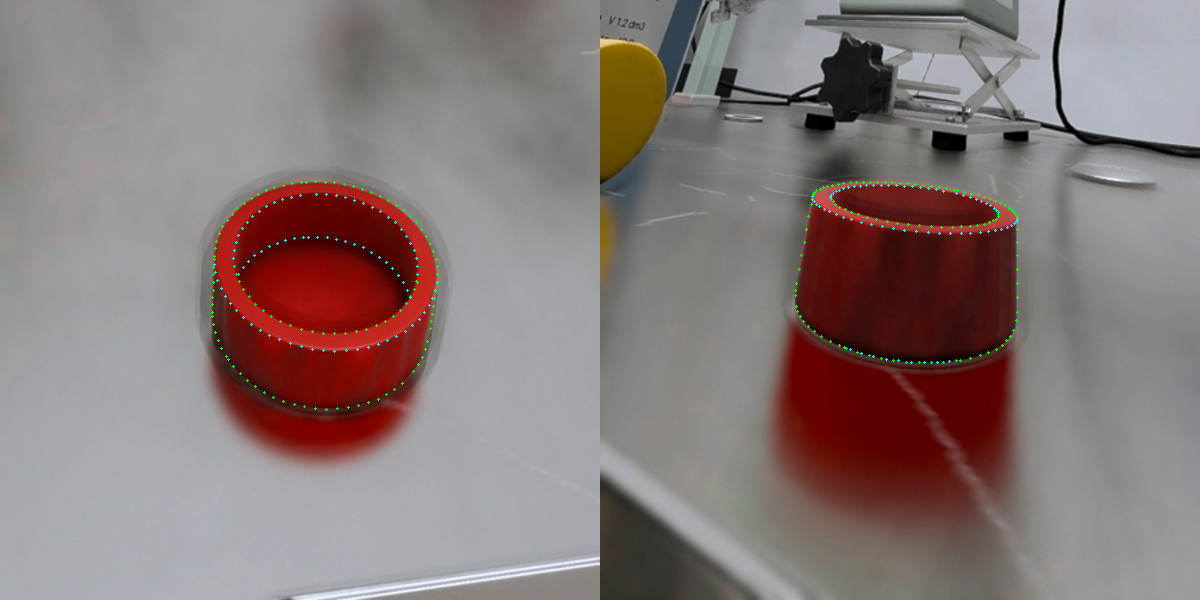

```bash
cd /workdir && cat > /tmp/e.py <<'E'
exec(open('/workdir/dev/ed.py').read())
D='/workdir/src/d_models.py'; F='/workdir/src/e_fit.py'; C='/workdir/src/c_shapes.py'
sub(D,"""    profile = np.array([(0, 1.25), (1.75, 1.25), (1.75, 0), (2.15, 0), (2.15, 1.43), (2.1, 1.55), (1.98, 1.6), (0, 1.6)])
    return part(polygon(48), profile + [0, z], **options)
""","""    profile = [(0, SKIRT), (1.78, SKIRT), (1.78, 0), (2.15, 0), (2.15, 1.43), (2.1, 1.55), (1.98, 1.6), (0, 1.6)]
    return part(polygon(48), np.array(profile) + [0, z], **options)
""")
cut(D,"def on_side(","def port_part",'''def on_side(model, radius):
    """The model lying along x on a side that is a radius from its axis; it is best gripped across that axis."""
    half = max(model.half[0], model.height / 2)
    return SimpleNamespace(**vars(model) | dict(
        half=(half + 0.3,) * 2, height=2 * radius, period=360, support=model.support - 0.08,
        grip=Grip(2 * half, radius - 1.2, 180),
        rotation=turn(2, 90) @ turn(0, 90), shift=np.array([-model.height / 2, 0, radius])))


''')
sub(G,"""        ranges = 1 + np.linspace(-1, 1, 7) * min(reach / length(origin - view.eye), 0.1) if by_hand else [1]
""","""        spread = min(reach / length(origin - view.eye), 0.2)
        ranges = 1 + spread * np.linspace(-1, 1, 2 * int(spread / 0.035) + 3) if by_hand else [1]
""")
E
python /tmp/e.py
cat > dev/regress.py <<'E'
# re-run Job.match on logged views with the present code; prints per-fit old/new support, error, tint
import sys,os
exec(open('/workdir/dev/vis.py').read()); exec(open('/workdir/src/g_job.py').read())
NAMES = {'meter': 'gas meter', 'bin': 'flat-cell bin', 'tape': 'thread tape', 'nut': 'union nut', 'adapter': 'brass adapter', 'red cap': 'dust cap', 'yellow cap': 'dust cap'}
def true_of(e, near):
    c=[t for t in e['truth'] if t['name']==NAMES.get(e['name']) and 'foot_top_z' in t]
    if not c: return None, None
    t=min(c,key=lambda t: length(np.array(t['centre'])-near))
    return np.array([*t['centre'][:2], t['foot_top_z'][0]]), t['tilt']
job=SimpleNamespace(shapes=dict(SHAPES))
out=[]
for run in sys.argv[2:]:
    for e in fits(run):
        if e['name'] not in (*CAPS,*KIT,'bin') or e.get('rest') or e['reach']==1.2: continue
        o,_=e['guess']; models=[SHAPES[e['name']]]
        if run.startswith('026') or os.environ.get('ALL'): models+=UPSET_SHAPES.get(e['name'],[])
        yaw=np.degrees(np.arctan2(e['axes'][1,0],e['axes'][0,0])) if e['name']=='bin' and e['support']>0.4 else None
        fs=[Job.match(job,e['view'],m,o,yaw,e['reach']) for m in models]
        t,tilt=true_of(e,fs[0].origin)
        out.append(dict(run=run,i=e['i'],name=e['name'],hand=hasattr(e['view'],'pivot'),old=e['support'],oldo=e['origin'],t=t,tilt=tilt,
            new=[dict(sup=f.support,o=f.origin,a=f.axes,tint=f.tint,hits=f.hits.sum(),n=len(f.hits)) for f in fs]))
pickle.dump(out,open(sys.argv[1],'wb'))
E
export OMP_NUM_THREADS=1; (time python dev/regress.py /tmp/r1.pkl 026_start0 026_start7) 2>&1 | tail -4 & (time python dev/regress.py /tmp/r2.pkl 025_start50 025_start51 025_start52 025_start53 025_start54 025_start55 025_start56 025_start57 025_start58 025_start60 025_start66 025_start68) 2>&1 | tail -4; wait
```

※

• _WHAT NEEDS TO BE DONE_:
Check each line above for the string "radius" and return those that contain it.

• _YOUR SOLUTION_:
cut(D,"def on_side(","def port_part",'''def on_side(model, radius):
    """The model lying along x on a side that is a radius from its axis; it is best gripped across that axis."""
        half=(half + 0.3,) * 2, height=2 * radius, period=360, support=model.support - 0.08,
        grip=Grip(2 * half, radius - 1.2, 180),
        rotation=turn(2, 90) @ turn(0, 90), shift=np.array([-model.height / 2, 0, radius])))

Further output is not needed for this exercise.